As the heretofore unmentioned lunatic brother locked in the attic, he manages to convince our heroine that he’s a poor, unfortunate fellow prisoner, before revealing, once granted his his freedom, that he’s actually a ruthless homicidal loon hell-bent on destroying everything in sight! (As in Jack Hill’s ‘Spider Baby’, these Ushers are cursed with a degenerative blood condition which pushes them further into psychosis as they get older, meaning that Pleasence’s character is pretty far gone.)

As usual, Pleasence does great work here. Evidently aware of his character’s pre-war inspiration, he has a great time putting his own spin on Brember Wills’ unforgettable performance in Whale’s film, bringing a sense of gravitas to his dialogue which temporarily even convinces us to take the film seriously. (“Thank god, an ACTOR,” I recall thinking at this point.)

Pleasance’s character is confined to a wheelchair (OR IS HE?, etc), and, apparently on account of his penchant for sculpture, he has a domestic hand drill strapped to one of his arms. Though allegedly utilised in a few moments of gory (off-screen) violence, I was chiefly struck my how thoroughly UN-threatening this looks, particularly when - in a moment which in a sense seems to sum up this movie’s crazy charm perfectly - he responds to being shut behind a locked door by a fleeing Molly by angrily drilling a series of very small holes straight into the plywood walls of the set!
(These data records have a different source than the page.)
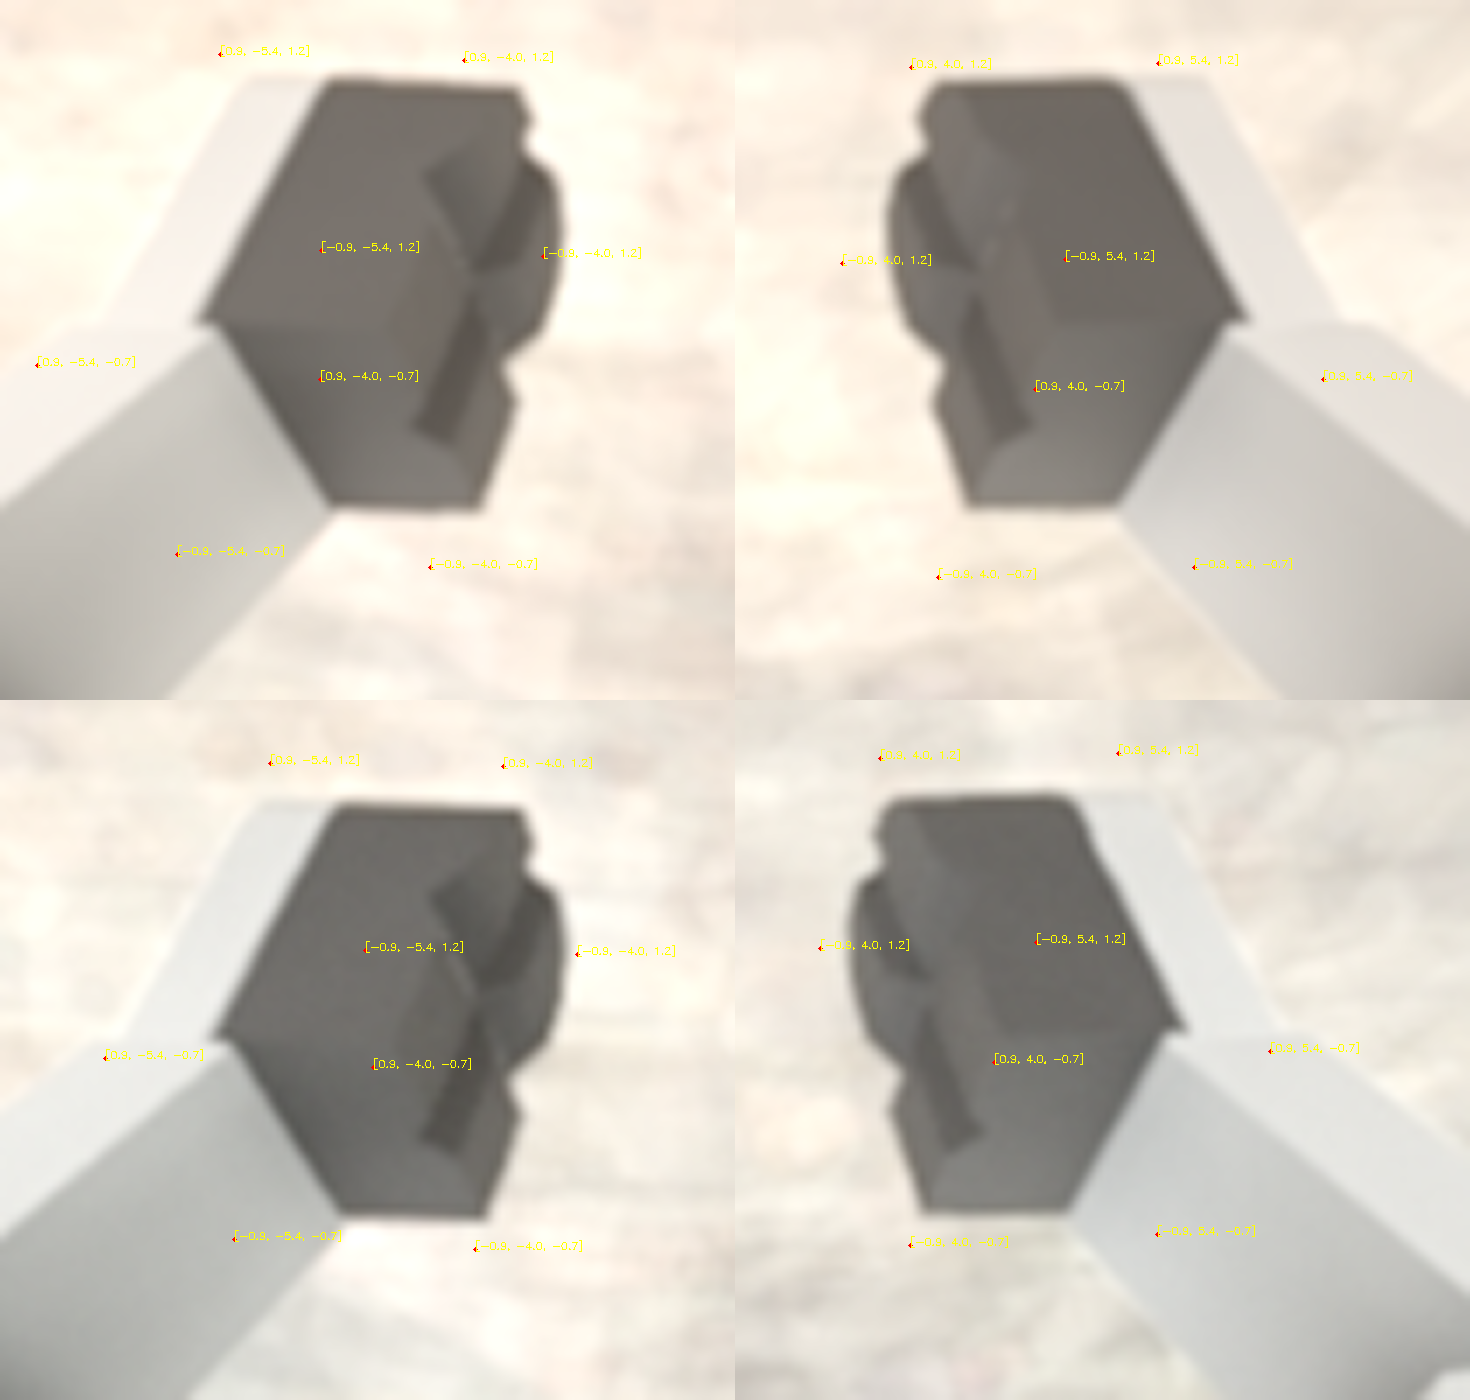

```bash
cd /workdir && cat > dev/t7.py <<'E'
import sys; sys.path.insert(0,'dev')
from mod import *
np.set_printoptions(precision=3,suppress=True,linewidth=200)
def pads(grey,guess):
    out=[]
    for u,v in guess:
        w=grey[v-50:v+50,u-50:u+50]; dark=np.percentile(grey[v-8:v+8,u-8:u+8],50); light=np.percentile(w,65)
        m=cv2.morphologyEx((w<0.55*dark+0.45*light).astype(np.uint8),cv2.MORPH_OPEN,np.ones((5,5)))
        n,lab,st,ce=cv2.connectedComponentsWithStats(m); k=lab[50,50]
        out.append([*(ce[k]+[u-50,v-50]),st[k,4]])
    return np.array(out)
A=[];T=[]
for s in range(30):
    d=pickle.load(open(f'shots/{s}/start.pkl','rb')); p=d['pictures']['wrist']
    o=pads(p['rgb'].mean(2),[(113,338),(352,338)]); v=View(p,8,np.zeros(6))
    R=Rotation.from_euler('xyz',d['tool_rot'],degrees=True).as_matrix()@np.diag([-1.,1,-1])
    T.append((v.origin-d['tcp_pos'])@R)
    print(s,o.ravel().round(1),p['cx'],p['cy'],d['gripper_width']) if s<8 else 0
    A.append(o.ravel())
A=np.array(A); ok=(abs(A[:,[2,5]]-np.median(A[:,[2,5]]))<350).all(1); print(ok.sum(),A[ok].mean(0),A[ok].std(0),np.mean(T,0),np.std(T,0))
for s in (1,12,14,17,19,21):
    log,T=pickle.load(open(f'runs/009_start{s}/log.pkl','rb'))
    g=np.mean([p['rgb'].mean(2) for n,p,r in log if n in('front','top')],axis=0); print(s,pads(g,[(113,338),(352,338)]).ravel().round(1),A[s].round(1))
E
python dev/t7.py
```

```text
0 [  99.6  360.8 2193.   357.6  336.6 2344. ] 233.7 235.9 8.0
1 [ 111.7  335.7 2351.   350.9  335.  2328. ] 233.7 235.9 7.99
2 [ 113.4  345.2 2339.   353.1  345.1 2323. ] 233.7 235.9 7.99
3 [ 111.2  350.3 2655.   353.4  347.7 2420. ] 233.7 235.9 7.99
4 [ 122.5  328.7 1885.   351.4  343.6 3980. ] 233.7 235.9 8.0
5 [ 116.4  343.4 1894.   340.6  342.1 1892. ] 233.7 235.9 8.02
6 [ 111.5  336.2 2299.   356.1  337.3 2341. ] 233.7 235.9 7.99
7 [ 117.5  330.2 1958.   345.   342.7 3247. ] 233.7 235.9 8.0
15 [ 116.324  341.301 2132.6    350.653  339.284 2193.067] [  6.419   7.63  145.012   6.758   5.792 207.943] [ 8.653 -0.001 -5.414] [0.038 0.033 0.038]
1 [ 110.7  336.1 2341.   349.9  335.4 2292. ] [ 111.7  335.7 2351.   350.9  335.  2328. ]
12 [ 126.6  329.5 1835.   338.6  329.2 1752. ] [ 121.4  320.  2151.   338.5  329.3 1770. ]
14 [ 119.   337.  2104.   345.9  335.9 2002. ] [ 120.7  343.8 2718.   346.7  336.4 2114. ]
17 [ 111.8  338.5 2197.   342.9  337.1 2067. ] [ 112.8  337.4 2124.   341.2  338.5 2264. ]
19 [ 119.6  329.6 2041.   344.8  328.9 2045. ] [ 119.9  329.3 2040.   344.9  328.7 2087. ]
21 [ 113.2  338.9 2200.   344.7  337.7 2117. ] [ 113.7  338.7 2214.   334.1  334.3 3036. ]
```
Whatcha gonna do Donald, hang some pictures?


Needless to say, this whole farrago concludes the only way it possibly could, with a decent into blood-curdling hysteria which Oliver Reed and Donald Pleasence rolling around on the floor in a frenzied, mutually suicidal wrestling match (shades of ‘Women in Love’ perhaps?), as the Corman/Poe-mandated conflagration erupts around them, sending these horrendous sets up in smoke once and for all.

Meanwhile, having rescued her hunky fiancée from behind a polystyrene tombstone, Romy Windsor finally flees back out into the fresh air of Knebworth House, presumably contemplating an immediate change of profession. (Actually, she went on to roles in ‘Surf Ninjas’, ‘Camp Nowhere’ and ‘Howling IV: The Original Nightmare’, but safe to say no more Harry Alan Towers productions were forthcoming.)

Towers and Birkinshaw though ploughed straight on in the same furrow, ensuring that ‘House of Usher’ was released more-or-less back to back with their visionary re-imagining of ‘The Masque of the Red Death’ - a film so assaultively crass it makes this one looks like a model of respectful sobriety by comparison. All being well, we’ll hopefully be digging into the garish mysteries of Red Death ‘89 here soon, so gird your loins folks, and make sure you come prepared. (Blindfolds, tranquilisers and hard liquor are all recommended.)